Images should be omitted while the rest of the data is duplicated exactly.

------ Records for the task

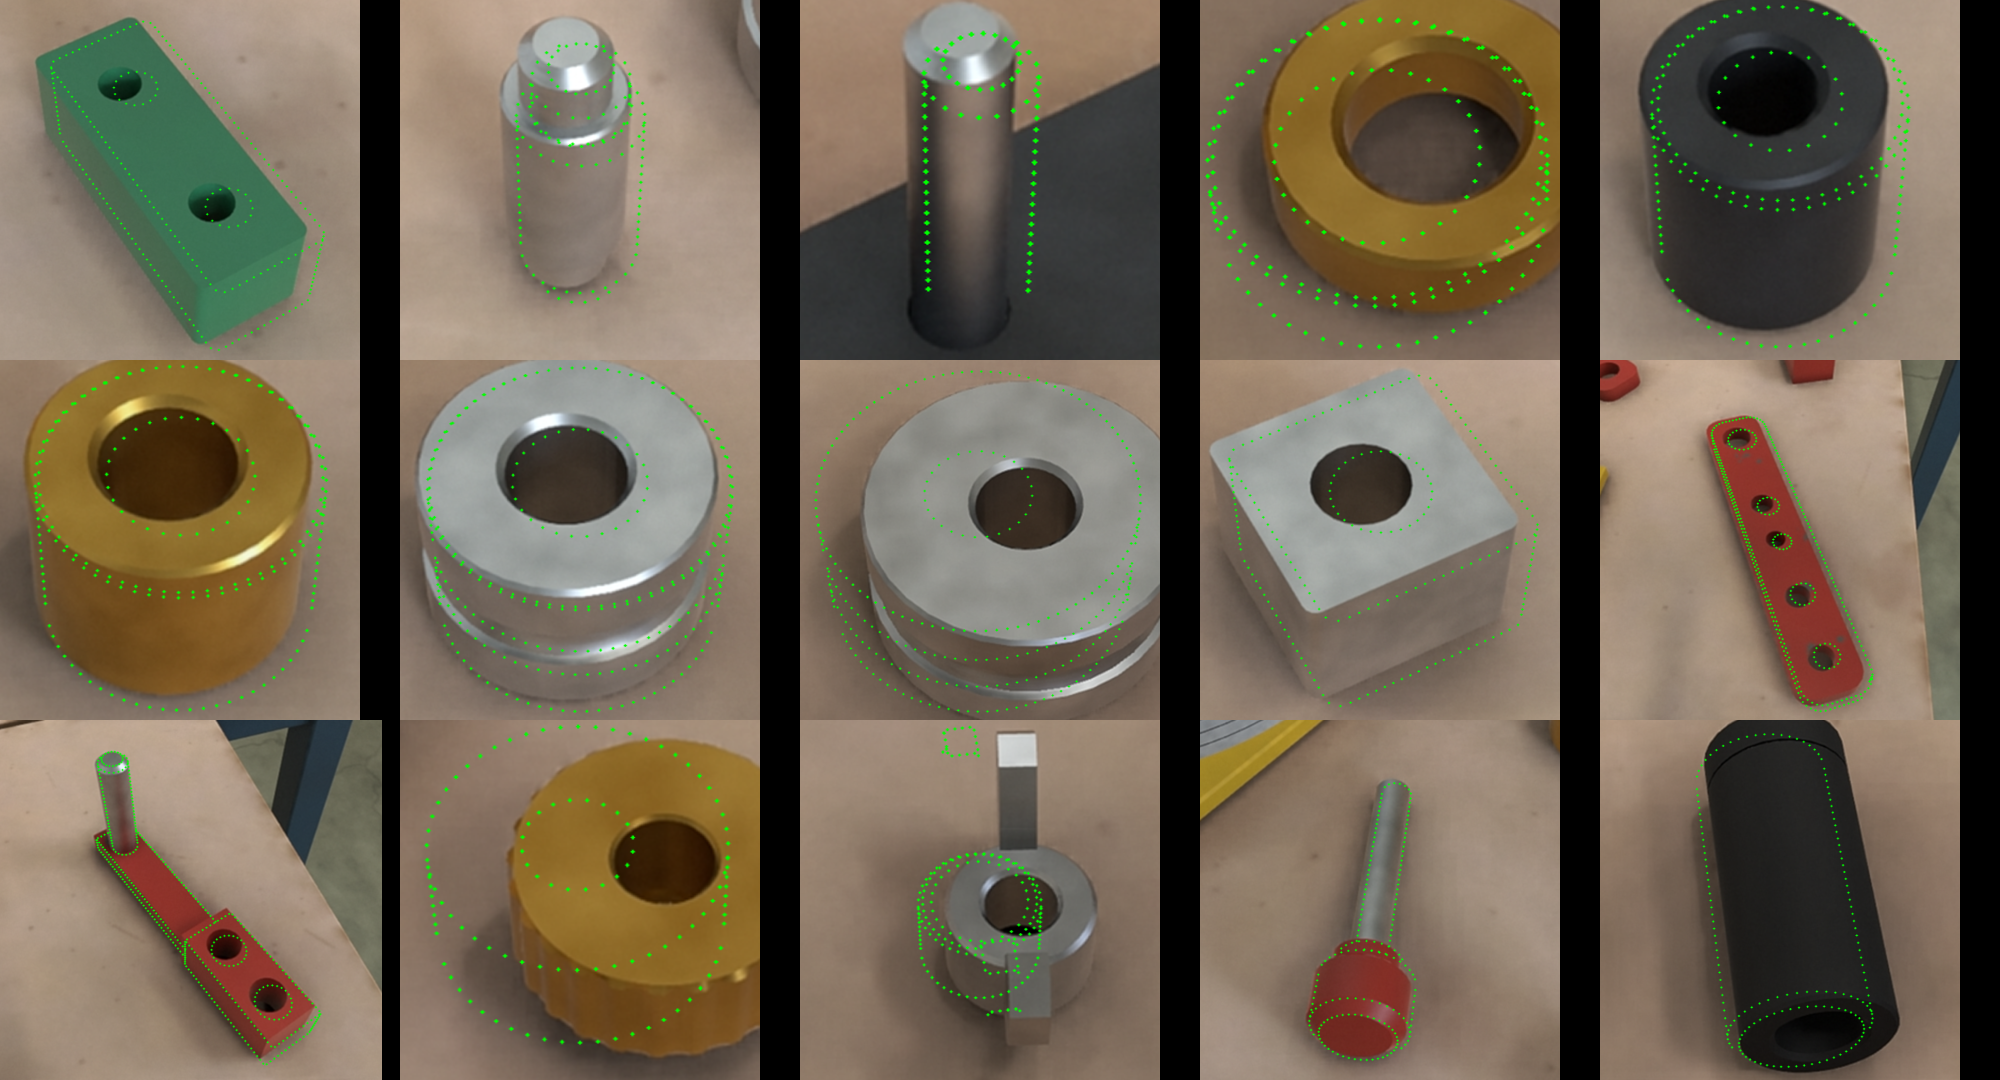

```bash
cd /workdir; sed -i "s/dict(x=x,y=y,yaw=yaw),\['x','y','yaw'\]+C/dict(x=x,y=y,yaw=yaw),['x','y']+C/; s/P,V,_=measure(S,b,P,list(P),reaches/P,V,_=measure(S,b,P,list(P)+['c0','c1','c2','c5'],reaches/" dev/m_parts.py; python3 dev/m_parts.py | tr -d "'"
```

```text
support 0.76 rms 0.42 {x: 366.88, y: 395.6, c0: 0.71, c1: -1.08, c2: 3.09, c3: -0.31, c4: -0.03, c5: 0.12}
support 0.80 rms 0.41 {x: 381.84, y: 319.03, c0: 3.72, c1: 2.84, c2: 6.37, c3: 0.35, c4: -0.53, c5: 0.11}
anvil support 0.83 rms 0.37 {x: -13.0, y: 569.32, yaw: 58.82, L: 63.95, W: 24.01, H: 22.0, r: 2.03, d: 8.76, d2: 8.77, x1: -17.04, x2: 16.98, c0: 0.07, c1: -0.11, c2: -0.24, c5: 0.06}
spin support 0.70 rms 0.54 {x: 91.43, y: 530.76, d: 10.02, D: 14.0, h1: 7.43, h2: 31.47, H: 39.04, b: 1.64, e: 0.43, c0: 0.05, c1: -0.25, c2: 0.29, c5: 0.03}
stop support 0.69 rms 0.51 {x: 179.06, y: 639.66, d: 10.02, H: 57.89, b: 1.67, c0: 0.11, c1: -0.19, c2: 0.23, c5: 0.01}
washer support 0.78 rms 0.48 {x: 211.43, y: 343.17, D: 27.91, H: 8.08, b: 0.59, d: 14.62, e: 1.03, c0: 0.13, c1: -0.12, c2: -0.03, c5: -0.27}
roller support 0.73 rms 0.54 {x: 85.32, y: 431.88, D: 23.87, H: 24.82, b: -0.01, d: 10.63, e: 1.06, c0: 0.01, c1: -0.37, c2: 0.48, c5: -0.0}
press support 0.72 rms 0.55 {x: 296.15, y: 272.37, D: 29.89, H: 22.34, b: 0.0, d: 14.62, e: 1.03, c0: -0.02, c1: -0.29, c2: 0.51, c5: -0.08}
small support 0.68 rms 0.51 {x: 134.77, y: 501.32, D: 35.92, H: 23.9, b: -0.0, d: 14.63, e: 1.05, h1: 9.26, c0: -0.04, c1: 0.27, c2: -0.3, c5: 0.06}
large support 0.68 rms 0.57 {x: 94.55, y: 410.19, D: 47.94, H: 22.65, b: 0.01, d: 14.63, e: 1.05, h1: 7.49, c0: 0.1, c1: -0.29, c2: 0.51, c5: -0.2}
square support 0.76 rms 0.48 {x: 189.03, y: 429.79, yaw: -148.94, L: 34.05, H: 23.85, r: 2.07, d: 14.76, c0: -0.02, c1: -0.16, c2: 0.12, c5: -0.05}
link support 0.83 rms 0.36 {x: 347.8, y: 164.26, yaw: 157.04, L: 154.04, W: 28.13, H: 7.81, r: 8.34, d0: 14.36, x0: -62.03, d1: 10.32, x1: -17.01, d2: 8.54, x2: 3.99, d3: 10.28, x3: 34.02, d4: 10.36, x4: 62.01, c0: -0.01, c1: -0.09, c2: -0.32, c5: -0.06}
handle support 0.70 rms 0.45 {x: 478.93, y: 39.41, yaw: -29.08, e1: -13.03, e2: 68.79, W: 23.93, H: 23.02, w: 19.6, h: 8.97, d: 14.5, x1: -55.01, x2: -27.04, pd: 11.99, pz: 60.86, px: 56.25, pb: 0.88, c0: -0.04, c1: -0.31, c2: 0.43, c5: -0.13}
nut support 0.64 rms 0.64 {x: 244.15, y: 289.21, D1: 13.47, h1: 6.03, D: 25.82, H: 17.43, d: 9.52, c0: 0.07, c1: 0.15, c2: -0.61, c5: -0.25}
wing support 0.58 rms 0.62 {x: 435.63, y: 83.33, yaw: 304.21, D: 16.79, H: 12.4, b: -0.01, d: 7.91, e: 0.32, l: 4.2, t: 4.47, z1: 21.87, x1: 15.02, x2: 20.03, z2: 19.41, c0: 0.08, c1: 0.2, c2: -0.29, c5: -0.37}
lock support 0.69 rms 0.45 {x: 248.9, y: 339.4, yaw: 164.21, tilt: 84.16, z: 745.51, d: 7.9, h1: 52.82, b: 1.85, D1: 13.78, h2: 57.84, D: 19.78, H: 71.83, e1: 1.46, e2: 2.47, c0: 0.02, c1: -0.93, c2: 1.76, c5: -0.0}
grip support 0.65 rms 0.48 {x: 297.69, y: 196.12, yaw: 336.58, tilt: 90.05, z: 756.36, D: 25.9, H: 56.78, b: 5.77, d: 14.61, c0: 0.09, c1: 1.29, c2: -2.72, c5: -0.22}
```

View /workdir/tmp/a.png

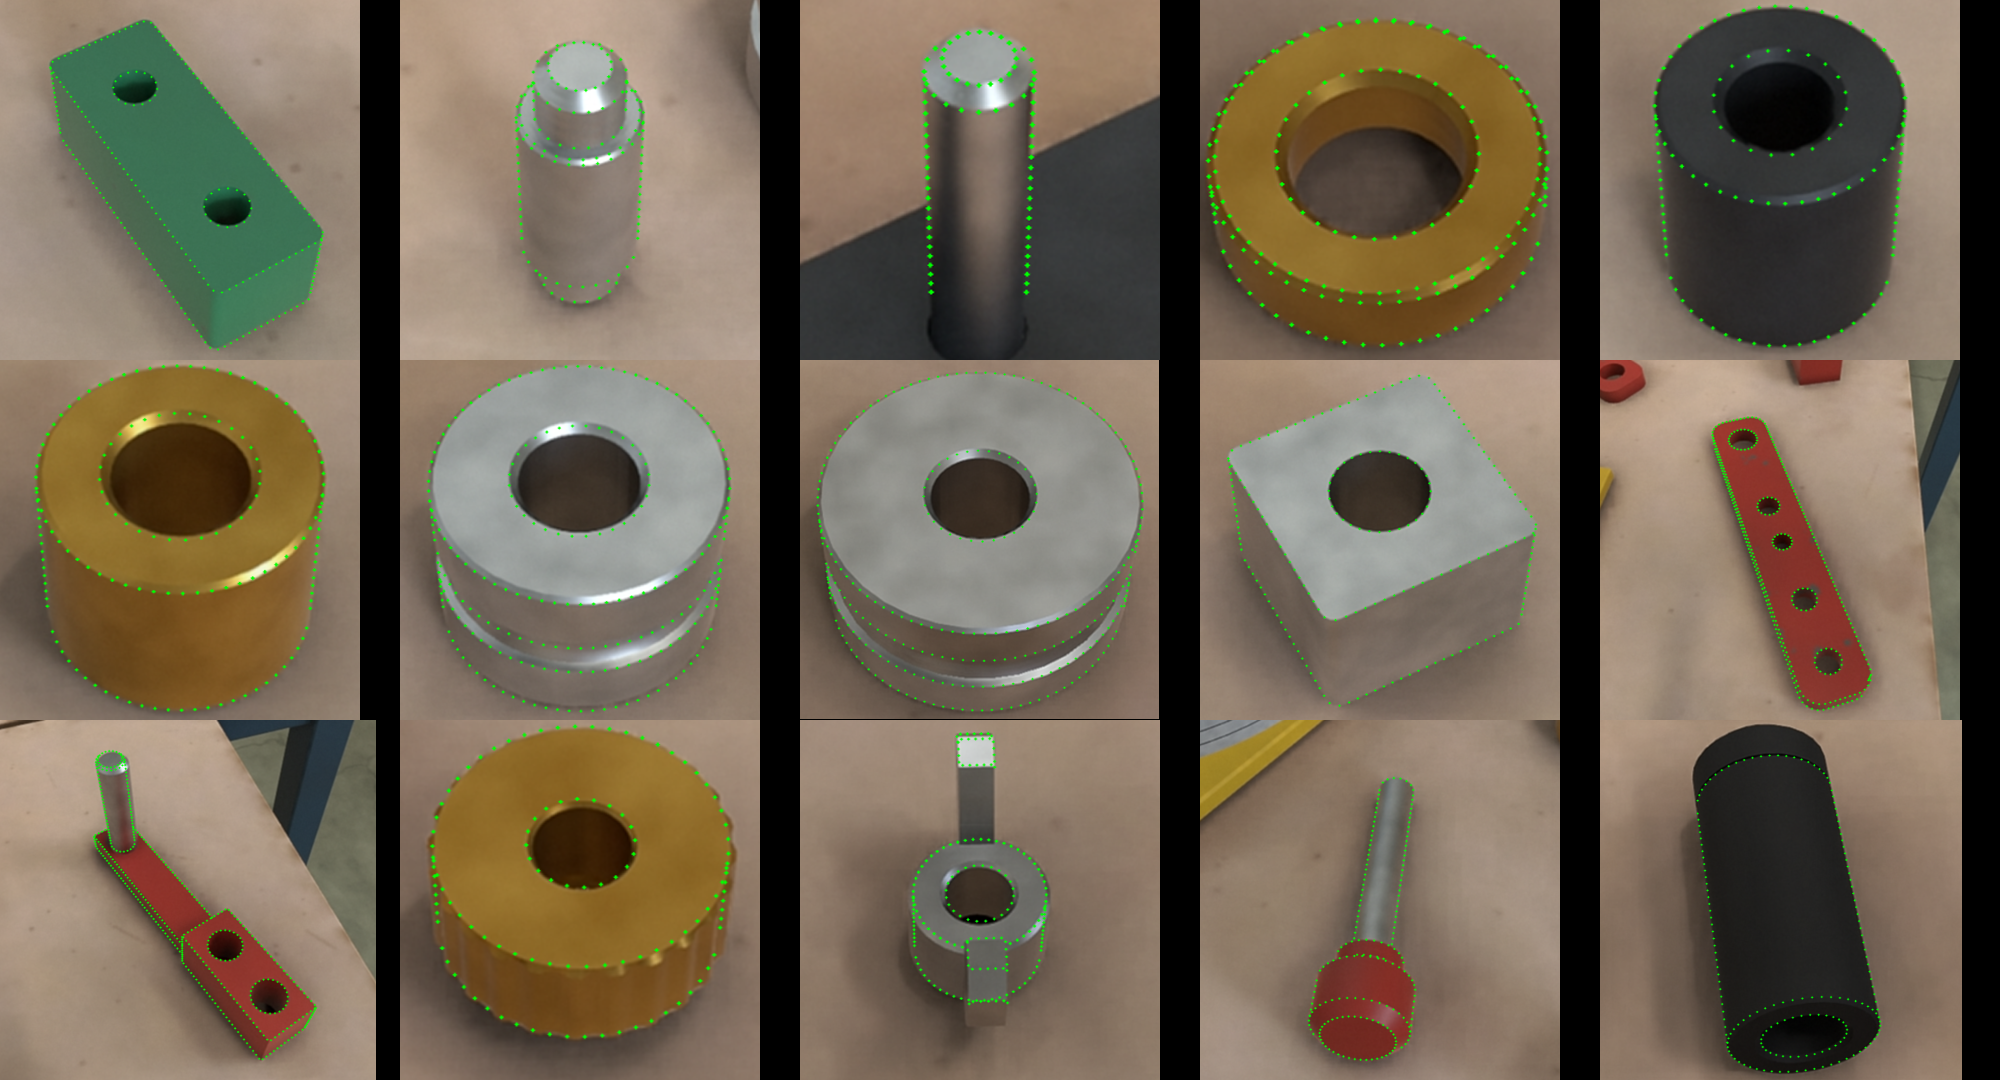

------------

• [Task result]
```bash
cd /workdir; sed -i "s/dict(x=x,y=y,yaw=yaw),\['x','y','yaw'\]+C/dict(x=x,y=y,yaw=yaw),['x','y']+C/; s/P,V,_=measure(S,b,P,list(P),reaches/P,V,_=measure(S,b,P,list(P)+['c0','c1','c2','c5'],reaches/" dev/m_parts.py; python3 dev/m_parts.py | tr -d "'"
```

```text
support 0.76 rms 0.42 {x: 366.88, y: 395.6, c0: 0.71, c1: -1.08, c2: 3.09, c3: -0.31, c4: -0.03, c5: 0.12}
support 0.80 rms 0.41 {x: 381.84, y: 319.03, c0: 3.72, c1: 2.84, c2: 6.37, c3: 0.35, c4: -0.53, c5: 0.11}
anvil support 0.83 rms 0.37 {x: -13.0, y: 569.32, yaw: 58.82, L: 63.95, W: 24.01, H: 22.0, r: 2.03, d: 8.76, d2: 8.77, x1: -17.04, x2: 16.98, c0: 0.07, c1: -0.11, c2: -0.24, c5: 0.06}
spin support 0.70 rms 0.54 {x: 91.43, y: 530.76, d: 10.02, D: 14.0, h1: 7.43, h2: 31.47, H: 39.04, b: 1.64, e: 0.43, c0: 0.05, c1: -0.25, c2: 0.29, c5: 0.03}
stop support 0.69 rms 0.51 {x: 179.06, y: 639.66, d: 10.02, H: 57.89, b: 1.67, c0: 0.11, c1: -0.19, c2: 0.23, c5: 0.01}
washer support 0.78 rms 0.48 {x: 211.43, y: 343.17, D: 27.91, H: 8.08, b: 0.59, d: 14.62, e: 1.03, c0: 0.13, c1: -0.12, c2: -0.03, c5: -0.27}
roller support 0.73 rms 0.54 {x: 85.32, y: 431.88, D: 23.87, H: 24.82, b: -0.01, d: 10.63, e: 1.06, c0: 0.01, c1: -0.37, c2: 0.48, c5: -0.0}
press support 0.72 rms 0.55 {x: 296.15, y: 272.37, D: 29.89, H: 22.34, b: 0.0, d: 14.62, e: 1.03, c0: -0.02, c1: -0.29, c2: 0.51, c5: -0.08}
small support 0.68 rms 0.51 {x: 134.77, y: 501.32, D: 35.92, H: 23.9, b: -0.0, d: 14.63, e: 1.05, h1: 9.26, c0: -0.04, c1: 0.27, c2: -0.3, c5: 0.06}
large support 0.68 rms 0.57 {x: 94.55, y: 410.19, D: 47.94, H: 22.65, b: 0.01, d: 14.63, e: 1.05, h1: 7.49, c0: 0.1, c1: -0.29, c2: 0.51, c5: -0.2}
square support 0.76 rms 0.48 {x: 189.03, y: 429.79, yaw: -148.94, L: 34.05, H: 23.85, r: 2.07, d: 14.76, c0: -0.02, c1: -0.16, c2: 0.12, c5: -0.05}
link support 0.83 rms 0.36 {x: 347.8, y: 164.26, yaw: 157.04, L: 154.04, W: 28.13, H: 7.81, r: 8.34, d0: 14.36, x0: -62.03, d1: 10.32, x1: -17.01, d2: 8.54, x2: 3.99, d3: 10.28, x3: 34.02, d4: 10.36, x4: 62.01, c0: -0.01, c1: -0.09, c2: -0.32, c5: -0.06}
handle support 0.70 rms 0.45 {x: 478.93, y: 39.41, yaw: -29.08, e1: -13.03, e2: 68.79, W: 23.93, H: 23.02, w: 19.6, h: 8.97, d: 14.5, x1: -55.01, x2: -27.04, pd: 11.99, pz: 60.86, px: 56.25, pb: 0.88, c0: -0.04, c1: -0.31, c2: 0.43, c5: -0.13}
nut support 0.64 rms 0.64 {x: 244.15, y: 289.21, D1: 13.47, h1: 6.03, D: 25.82, H: 17.43, d: 9.52, c0: 0.07, c1: 0.15, c2: -0.61, c5: -0.25}
wing support 0.58 rms 0.62 {x: 435.63, y: 83.33, yaw: 304.21, D: 16.79, H: 12.4, b: -0.01, d: 7.91, e: 0.32, l: 4.2, t: 4.47, z1: 21.87, x1: 15.02, x2: 20.03, z2: 19.41, c0: 0.08, c1: 0.2, c2: -0.29, c5: -0.37}
lock support 0.69 rms 0.45 {x: 248.9, y: 339.4, yaw: 164.21, tilt: 84.16, z: 745.51, d: 7.9, h1: 52.82, b: 1.85, D1: 13.78, h2: 57.84, D: 19.78, H: 71.83, e1: 1.46, e2: 2.47, c0: 0.02, c1: -0.93, c2: 1.76, c5: -0.0}
grip support 0.65 rms 0.48 {x: 297.69, y: 196.12, yaw: 336.58, tilt: 90.05, z: 756.36, D: 25.9, H: 56.78, b: 5.77, d: 14.61, c0: 0.09, c1: 1.29, c2: -2.72, c5: -0.22}
```

View /workdir/tmp/a.png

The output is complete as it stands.